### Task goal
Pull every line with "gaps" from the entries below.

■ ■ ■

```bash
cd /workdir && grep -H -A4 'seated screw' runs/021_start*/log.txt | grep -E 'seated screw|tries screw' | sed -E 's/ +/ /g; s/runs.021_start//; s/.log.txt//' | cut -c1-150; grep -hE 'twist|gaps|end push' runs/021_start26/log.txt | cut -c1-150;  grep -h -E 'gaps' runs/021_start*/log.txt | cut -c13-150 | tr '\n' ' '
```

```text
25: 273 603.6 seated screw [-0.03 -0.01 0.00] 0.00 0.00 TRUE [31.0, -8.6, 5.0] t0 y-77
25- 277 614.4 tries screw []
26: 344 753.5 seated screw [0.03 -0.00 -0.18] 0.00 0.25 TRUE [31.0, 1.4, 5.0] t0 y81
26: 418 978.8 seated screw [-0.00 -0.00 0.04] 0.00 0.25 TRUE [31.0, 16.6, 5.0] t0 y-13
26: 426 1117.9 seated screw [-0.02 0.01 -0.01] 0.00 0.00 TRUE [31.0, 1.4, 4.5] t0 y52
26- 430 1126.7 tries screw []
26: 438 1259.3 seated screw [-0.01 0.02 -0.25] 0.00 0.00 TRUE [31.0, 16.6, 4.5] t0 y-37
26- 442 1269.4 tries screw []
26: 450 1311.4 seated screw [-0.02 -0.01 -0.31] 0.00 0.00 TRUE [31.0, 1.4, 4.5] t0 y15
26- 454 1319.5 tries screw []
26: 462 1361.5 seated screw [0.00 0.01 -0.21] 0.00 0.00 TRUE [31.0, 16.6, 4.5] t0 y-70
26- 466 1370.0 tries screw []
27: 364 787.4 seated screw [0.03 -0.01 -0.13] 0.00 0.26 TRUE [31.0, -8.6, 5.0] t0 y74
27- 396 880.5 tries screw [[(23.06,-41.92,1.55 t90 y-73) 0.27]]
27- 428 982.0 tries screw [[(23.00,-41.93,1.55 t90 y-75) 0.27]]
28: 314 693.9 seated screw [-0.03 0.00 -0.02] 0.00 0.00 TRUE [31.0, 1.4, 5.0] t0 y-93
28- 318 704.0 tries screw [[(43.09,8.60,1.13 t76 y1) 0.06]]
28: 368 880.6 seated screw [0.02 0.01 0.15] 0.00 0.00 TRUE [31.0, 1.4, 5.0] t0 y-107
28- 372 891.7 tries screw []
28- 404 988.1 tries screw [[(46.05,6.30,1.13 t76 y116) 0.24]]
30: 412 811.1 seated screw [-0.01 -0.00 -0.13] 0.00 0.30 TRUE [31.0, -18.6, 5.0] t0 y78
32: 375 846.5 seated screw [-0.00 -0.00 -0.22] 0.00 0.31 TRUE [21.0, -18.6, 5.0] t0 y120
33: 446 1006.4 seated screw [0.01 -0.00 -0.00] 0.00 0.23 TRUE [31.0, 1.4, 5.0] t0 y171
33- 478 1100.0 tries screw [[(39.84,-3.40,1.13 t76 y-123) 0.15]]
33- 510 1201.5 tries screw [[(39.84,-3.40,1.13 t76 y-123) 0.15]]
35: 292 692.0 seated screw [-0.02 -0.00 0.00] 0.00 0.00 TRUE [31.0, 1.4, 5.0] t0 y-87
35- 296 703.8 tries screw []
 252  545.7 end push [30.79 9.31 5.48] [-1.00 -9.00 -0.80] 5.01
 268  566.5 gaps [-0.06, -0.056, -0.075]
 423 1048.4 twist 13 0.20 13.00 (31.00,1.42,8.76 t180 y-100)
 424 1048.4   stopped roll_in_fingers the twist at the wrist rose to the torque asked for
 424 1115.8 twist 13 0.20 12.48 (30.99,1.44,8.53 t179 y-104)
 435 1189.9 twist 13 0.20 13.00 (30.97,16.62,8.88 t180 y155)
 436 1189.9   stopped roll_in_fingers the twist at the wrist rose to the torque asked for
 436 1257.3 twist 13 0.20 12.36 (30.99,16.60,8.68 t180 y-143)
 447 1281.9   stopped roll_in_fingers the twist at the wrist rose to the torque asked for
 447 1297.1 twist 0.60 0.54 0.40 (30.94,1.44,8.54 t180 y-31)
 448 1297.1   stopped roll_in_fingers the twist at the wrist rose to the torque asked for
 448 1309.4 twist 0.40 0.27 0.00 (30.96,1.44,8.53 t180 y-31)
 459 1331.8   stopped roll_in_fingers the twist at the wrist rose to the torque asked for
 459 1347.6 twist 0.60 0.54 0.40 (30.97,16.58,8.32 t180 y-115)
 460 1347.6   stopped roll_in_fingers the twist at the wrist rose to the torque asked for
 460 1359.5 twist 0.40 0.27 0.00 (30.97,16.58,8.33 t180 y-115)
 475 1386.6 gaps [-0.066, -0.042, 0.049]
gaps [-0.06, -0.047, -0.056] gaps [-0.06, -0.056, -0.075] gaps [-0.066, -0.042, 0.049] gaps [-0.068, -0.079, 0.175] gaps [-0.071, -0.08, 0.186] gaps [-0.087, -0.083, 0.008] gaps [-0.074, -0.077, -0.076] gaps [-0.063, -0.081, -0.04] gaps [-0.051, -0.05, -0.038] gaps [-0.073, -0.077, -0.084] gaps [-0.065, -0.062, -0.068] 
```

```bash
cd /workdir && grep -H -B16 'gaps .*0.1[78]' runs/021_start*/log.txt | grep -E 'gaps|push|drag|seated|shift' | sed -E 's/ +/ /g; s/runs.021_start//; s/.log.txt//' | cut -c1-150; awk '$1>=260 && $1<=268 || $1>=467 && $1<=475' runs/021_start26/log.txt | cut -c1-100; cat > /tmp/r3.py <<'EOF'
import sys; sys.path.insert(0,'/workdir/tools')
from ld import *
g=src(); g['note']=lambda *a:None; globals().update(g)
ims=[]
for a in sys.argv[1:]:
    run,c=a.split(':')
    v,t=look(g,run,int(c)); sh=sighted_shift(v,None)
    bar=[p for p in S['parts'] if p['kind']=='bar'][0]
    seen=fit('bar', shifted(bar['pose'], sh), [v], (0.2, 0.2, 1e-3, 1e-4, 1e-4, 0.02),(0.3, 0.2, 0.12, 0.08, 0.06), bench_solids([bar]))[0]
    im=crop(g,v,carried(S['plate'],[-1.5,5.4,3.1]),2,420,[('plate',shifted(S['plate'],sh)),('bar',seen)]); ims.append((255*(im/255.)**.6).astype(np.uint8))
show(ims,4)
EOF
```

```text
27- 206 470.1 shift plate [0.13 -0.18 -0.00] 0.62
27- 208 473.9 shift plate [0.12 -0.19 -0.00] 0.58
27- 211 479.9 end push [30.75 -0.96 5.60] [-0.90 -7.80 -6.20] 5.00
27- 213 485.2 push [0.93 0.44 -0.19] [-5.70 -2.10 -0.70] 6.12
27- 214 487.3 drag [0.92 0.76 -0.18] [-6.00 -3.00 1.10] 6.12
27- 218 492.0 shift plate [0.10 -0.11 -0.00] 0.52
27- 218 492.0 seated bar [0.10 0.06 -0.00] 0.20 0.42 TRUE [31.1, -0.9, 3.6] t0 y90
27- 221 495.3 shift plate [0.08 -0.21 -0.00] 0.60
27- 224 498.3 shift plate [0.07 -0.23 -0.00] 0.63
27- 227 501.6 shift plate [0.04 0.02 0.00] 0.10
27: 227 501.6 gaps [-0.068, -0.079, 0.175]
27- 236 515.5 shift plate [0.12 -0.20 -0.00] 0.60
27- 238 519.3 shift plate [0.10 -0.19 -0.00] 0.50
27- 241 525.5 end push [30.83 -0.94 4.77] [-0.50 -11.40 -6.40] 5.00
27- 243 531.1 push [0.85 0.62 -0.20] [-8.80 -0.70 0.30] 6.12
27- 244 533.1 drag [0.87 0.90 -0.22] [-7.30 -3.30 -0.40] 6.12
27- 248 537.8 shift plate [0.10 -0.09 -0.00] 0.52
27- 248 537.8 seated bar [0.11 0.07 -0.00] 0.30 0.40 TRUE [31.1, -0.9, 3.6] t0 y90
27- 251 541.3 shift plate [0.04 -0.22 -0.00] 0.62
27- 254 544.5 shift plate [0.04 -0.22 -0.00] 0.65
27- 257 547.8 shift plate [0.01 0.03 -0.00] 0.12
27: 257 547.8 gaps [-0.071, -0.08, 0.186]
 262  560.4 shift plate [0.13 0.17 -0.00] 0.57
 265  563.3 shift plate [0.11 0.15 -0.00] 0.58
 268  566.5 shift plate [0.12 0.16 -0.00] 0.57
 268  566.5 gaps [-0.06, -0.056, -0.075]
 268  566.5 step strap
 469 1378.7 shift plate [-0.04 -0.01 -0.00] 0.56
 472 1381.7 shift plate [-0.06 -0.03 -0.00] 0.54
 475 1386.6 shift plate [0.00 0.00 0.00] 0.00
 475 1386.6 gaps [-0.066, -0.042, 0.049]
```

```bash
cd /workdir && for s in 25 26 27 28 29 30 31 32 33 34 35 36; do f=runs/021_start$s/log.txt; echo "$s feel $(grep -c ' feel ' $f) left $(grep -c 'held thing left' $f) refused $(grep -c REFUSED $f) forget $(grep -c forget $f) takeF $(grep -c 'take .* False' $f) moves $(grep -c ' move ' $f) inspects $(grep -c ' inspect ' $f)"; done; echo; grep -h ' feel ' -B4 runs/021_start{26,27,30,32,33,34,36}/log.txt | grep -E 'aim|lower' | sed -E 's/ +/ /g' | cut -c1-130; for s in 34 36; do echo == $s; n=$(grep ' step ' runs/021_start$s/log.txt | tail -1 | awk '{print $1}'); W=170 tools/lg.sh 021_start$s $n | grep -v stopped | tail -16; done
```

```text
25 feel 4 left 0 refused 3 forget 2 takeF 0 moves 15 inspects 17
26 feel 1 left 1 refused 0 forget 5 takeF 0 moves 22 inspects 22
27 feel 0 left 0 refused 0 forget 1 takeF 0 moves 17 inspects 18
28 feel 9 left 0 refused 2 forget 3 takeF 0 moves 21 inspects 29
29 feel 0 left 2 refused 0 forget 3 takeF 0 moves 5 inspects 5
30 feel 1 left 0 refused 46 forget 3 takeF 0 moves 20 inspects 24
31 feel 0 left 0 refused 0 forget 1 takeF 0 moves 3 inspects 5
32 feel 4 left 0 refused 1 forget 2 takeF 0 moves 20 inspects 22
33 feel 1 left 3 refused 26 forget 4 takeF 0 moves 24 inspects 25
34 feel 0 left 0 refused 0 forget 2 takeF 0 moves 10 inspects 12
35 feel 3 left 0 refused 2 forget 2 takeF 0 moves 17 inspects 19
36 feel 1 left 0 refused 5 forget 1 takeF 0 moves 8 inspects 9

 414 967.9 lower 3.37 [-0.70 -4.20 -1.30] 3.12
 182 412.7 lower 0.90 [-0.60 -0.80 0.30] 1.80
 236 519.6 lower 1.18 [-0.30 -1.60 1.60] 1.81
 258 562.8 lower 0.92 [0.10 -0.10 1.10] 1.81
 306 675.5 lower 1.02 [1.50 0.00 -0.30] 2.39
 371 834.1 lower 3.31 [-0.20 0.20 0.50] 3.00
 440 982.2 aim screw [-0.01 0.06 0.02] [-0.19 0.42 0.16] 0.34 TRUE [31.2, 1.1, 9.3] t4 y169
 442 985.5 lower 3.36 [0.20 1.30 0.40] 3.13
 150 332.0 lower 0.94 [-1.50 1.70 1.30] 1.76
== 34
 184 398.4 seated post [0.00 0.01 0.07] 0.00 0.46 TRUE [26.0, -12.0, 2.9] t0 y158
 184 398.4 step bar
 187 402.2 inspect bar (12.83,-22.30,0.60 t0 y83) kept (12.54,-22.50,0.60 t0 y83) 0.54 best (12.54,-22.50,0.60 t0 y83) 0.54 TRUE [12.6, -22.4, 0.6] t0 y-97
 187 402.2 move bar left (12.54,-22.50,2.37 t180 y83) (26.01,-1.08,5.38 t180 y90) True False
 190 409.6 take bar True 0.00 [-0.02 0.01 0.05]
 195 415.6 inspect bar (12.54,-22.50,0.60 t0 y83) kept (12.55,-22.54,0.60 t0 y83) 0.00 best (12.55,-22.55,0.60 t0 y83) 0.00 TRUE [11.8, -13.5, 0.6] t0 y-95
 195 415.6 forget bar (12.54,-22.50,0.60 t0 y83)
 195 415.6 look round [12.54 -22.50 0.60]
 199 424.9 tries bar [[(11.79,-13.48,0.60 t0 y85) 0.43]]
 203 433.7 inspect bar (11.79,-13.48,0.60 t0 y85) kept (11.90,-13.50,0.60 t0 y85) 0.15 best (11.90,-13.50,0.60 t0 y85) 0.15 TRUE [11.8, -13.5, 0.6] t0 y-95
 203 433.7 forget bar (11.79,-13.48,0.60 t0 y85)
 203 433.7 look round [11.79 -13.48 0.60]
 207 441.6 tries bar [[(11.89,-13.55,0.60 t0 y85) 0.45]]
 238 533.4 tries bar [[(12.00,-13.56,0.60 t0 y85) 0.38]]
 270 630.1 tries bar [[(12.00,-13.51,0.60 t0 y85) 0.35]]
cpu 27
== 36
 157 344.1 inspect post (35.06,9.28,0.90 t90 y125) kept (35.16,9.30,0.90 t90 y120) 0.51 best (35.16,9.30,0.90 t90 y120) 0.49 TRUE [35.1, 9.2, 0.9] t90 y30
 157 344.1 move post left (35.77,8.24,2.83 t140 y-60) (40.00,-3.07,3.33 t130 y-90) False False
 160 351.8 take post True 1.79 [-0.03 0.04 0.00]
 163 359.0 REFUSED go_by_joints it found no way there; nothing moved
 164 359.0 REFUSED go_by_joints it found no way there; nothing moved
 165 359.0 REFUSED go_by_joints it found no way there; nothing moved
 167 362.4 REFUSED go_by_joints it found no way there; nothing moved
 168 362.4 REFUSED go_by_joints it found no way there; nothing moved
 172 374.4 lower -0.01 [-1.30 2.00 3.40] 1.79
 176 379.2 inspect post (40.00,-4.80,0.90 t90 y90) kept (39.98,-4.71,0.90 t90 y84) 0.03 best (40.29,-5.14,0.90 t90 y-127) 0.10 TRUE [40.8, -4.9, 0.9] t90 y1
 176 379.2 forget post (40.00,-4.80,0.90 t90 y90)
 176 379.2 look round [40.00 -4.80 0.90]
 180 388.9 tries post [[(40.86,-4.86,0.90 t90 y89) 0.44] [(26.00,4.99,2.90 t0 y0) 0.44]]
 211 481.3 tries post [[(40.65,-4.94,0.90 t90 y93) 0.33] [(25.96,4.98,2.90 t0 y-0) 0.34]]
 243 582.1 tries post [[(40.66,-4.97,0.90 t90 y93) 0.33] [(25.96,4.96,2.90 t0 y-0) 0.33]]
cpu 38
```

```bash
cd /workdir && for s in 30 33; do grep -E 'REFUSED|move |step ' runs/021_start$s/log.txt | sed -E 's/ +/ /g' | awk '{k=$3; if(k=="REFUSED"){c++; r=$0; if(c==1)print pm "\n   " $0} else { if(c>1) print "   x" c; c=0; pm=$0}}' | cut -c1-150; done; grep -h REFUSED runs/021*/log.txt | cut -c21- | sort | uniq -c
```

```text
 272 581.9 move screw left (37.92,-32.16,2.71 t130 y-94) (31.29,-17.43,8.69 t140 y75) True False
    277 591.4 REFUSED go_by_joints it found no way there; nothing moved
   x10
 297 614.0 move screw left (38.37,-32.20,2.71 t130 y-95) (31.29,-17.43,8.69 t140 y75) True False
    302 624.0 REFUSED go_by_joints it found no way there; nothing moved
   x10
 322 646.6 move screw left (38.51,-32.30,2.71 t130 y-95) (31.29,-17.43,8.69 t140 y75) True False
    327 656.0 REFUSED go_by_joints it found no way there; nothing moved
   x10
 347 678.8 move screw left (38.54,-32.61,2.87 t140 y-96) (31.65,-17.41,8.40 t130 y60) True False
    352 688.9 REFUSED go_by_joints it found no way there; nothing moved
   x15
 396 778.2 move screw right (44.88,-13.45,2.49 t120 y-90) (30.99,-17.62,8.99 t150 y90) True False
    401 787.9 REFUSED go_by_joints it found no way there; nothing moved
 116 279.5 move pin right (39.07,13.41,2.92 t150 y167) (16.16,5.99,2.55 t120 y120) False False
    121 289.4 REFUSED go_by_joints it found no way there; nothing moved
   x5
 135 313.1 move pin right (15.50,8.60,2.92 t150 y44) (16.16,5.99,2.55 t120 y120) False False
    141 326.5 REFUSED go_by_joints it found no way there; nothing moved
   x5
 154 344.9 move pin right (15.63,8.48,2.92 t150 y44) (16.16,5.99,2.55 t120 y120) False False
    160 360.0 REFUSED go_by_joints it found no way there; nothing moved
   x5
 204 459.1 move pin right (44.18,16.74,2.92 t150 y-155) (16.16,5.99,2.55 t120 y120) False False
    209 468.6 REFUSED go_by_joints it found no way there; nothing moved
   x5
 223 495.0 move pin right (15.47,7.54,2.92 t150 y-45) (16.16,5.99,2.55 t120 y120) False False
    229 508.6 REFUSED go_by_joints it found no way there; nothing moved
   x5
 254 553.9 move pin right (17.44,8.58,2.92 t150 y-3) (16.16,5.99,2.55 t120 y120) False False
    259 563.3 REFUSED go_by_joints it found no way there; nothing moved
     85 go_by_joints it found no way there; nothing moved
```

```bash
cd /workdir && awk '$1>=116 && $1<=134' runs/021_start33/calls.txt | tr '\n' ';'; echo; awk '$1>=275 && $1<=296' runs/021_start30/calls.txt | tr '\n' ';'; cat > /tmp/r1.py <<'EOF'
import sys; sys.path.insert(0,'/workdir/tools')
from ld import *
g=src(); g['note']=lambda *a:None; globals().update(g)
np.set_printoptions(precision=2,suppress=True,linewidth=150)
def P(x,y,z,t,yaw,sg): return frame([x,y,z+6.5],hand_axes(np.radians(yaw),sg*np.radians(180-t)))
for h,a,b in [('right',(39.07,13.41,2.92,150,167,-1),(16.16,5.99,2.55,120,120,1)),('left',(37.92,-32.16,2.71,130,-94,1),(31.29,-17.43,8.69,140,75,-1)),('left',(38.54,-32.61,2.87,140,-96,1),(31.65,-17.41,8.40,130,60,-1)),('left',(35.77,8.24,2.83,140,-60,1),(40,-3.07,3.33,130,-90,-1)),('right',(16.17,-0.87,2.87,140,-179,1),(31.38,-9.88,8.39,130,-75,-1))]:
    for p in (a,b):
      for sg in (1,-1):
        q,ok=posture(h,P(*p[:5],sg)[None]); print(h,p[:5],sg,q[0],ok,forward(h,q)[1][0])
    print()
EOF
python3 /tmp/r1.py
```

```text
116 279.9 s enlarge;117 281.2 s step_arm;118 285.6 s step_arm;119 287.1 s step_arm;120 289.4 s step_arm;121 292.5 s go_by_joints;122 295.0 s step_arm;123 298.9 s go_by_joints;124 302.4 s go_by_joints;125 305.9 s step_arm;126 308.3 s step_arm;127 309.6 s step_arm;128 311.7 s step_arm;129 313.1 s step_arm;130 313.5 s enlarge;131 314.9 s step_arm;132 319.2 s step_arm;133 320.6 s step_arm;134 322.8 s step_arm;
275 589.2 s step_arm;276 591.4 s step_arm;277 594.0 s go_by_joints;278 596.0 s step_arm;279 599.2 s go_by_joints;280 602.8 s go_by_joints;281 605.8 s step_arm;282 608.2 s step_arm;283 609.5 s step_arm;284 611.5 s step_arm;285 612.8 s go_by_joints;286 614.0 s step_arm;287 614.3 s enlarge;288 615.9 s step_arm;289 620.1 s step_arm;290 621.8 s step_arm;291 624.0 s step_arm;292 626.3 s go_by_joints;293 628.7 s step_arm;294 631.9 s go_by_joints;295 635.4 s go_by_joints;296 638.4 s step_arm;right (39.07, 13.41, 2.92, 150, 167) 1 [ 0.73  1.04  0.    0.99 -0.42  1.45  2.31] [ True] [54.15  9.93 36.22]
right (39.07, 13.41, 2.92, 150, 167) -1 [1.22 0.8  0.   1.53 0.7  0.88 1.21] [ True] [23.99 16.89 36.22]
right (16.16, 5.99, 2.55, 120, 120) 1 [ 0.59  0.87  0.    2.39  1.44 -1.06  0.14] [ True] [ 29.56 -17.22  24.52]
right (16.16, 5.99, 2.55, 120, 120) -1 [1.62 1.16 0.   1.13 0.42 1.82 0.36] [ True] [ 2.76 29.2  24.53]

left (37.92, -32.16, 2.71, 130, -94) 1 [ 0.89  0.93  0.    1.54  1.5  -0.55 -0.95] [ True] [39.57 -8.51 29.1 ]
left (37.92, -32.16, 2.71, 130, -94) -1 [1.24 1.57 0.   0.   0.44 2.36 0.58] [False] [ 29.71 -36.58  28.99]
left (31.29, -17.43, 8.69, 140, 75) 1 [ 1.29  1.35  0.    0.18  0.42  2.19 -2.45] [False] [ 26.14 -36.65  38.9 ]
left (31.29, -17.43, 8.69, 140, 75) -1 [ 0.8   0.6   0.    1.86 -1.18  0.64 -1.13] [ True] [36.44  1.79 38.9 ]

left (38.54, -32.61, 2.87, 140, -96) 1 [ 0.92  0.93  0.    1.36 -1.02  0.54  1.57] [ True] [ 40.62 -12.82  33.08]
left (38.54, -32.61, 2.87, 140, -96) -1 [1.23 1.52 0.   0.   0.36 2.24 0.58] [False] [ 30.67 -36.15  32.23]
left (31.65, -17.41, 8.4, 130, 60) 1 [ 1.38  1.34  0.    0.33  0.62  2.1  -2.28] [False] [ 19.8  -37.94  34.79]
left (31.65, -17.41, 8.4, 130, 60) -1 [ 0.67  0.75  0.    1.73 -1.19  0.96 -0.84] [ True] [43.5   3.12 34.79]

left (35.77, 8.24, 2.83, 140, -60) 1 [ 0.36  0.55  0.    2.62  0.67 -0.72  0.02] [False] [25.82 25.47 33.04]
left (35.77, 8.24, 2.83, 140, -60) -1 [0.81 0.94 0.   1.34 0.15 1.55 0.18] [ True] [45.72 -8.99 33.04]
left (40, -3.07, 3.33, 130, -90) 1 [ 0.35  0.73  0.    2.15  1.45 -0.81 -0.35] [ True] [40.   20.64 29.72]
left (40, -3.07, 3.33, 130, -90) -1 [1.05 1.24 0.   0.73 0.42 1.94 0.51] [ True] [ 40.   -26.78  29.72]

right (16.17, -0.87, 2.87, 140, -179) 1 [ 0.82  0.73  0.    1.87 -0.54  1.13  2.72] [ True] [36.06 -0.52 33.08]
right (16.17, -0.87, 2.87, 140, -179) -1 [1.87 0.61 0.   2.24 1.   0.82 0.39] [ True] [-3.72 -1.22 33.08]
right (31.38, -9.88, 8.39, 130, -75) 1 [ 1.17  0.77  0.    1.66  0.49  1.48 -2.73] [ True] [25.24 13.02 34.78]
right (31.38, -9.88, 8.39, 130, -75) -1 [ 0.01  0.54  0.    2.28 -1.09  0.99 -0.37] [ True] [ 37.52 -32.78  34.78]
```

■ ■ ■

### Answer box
cd /workdir && grep -H -A4 'seated screw' runs/021_start*/log.txt | grep -E 'seated screw|tries screw' | sed -E 's/ +/ /g; s/runs.021_start//; s/.log.txt//' | cut -c1-150; grep -hE 'twist|gaps|end push' runs/021_start26/log.txt | cut -c1-150;  grep -h -E 'gaps' runs/021_start*/log.txt | cut -c13-150 | tr '\n' ' '
 268  566.5 gaps [-0.06, -0.056, -0.075]
 475 1386.6 gaps [-0.066, -0.042, 0.049]
gaps [-0.06, -0.047, -0.056] gaps [-0.06, -0.056, -0.075] gaps [-0.066, -0.042, 0.049] gaps [-0.068, -0.079, 0.175] gaps [-0.071, -0.08, 0.186] gaps [-0.087, -0.083, 0.008] gaps [-0.074, -0.077, -0.076] gaps [-0.063, -0.081, -0.04] gaps [-0.051, -0.05, -0.038] gaps [-0.073, -0.077, -0.084] gaps [-0.065, -0.062, -0.068] 
cd /workdir && grep -H -B16 'gaps .*0.1[78]' runs/021_start*/log.txt | grep -E 'gaps|push|drag|seated|shift' | sed -E 's/ +/ /g; s/runs.021_start//; s/.log.txt//' | cut -c1-150; awk '$1>=260 && $1<=268 || $1>=467 && $1<=475' runs/021_start26/log.txt | cut -c1-100; cat > /tmp/r3.py <<'EOF'
27: 227 501.6 gaps [-0.068, -0.079, 0.175]
27: 257 547.8 gaps [-0.071, -0.08, 0.186]
 268  566.5 gaps [-0.06, -0.056, -0.075]
 475 1386.6 gaps [-0.066, -0.042, 0.049]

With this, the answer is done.